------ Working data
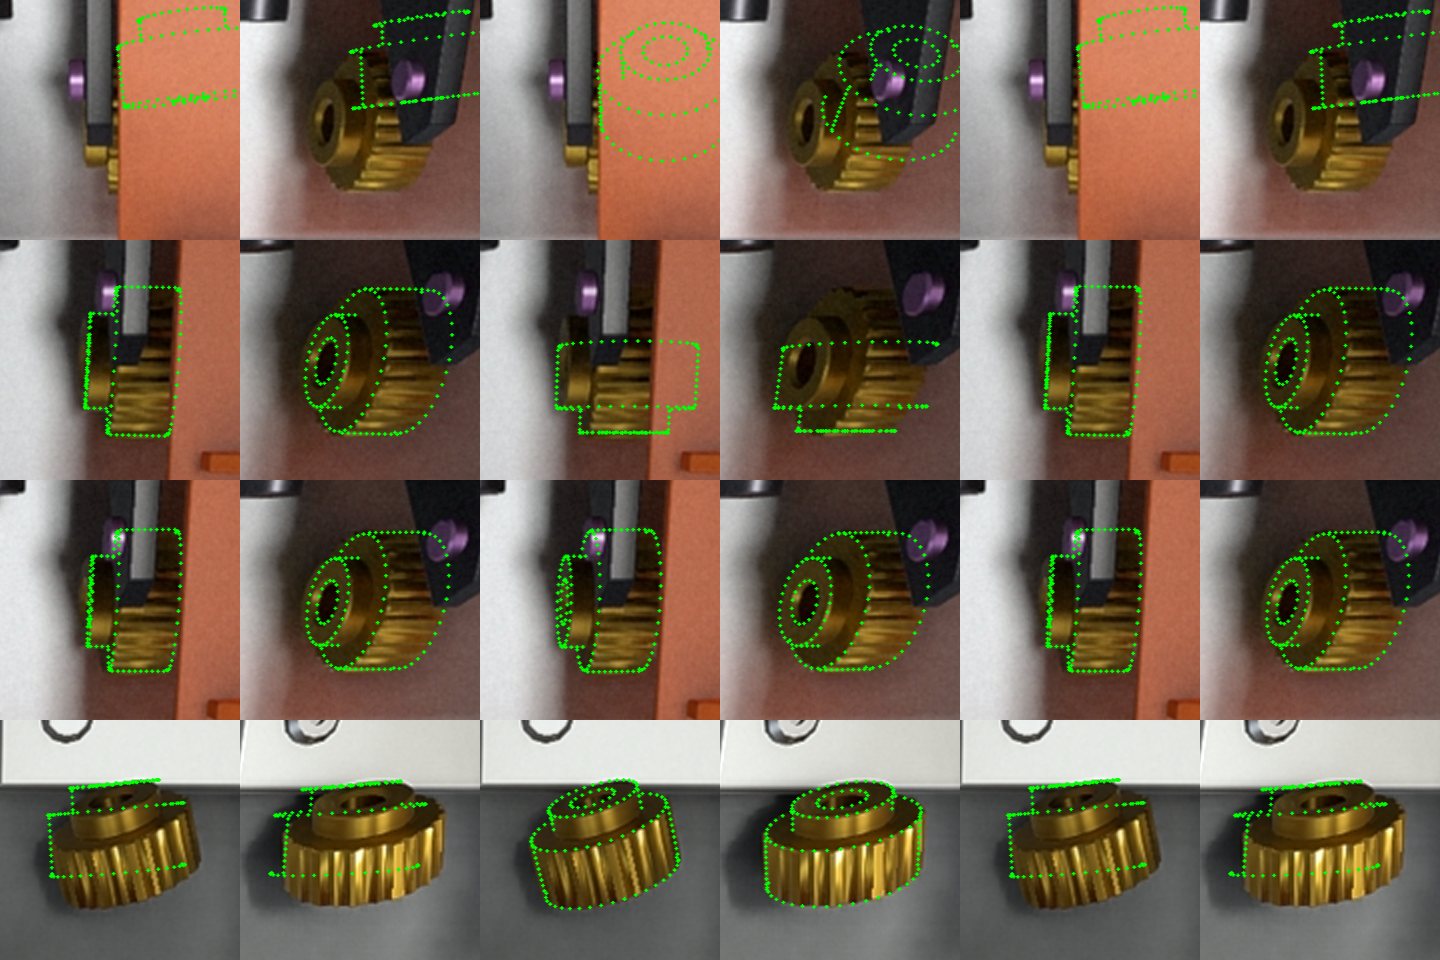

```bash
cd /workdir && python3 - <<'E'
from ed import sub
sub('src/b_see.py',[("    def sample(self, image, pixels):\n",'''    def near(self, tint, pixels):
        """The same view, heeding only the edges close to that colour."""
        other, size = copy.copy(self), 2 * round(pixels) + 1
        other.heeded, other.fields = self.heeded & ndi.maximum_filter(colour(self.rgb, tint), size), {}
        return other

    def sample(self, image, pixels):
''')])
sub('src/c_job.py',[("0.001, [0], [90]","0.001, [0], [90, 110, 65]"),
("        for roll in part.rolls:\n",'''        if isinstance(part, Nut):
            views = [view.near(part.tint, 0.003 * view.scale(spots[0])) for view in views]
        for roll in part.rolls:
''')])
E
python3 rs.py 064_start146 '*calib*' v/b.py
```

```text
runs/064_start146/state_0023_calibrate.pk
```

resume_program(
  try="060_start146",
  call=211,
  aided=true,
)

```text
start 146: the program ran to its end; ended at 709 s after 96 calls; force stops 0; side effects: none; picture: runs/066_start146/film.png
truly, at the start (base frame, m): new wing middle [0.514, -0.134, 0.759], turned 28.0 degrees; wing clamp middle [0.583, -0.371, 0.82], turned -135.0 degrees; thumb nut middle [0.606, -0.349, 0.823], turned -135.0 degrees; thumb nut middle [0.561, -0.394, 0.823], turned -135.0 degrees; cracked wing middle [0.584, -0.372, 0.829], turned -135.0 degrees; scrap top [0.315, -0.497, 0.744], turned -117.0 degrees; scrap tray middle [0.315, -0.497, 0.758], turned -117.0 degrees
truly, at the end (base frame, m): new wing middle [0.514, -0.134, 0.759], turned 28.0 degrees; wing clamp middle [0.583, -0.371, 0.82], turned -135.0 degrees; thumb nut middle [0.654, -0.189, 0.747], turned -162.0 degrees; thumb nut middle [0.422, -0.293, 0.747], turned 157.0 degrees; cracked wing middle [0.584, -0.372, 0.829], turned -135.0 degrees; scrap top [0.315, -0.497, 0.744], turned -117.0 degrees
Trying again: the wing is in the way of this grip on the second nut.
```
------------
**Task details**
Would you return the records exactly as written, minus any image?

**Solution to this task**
```bash
cd /workdir && python3 - <<'E'
from ed import sub
sub('src/b_see.py',[("    def sample(self, image, pixels):\n",'''    def near(self, tint, pixels):
        """The same view, heeding only the edges close to that colour."""
        other, size = copy.copy(self), 2 * round(pixels) + 1
        other.heeded, other.fields = self.heeded & ndi.maximum_filter(colour(self.rgb, tint), size), {}
        return other

    def sample(self, image, pixels):
''')])
sub('src/c_job.py',[("0.001, [0], [90]","0.001, [0], [90, 110, 65]"),
("        for roll in part.rolls:\n",'''        if isinstance(part, Nut):
            views = [view.near(part.tint, 0.003 * view.scale(spots[0])) for view in views]
        for roll in part.rolls:
''')])
E
python3 rs.py 064_start146 '*calib*' v/b.py
```

```text
runs/064_start146/state_0023_calibrate.pk
```

resume_program(
  try="060_start146",
  call=211,
  aided=true,
)

```text
start 146: the program ran to its end; ended at 709 s after 96 calls; force stops 0; side effects: none; picture: runs/066_start146/film.png
truly, at the start (base frame, m): new wing middle [0.514, -0.134, 0.759], turned 28.0 degrees; wing clamp middle [0.583, -0.371, 0.82], turned -135.0 degrees; thumb nut middle [0.606, -0.349, 0.823], turned -135.0 degrees; thumb nut middle [0.561, -0.394, 0.823], turned -135.0 degrees; cracked wing middle [0.584, -0.372, 0.829], turned -135.0 degrees; scrap top [0.315, -0.497, 0.744], turned -117.0 degrees; scrap tray middle [0.315, -0.497, 0.758], turned -117.0 degrees
truly, at the end (base frame, m): new wing middle [0.514, -0.134, 0.759], turned 28.0 degrees; wing clamp middle [0.583, -0.371, 0.82], turned -135.0 degrees; thumb nut middle [0.654, -0.189, 0.747], turned -162.0 degrees; thumb nut middle [0.422, -0.293, 0.747], turned 157.0 degrees; cracked wing middle [0.584, -0.372, 0.829], turned -135.0 degrees; scrap top [0.315, -0.497, 0.744], turned -117.0 degrees
Trying again: the wing is in the way of this grip on the second nut.
```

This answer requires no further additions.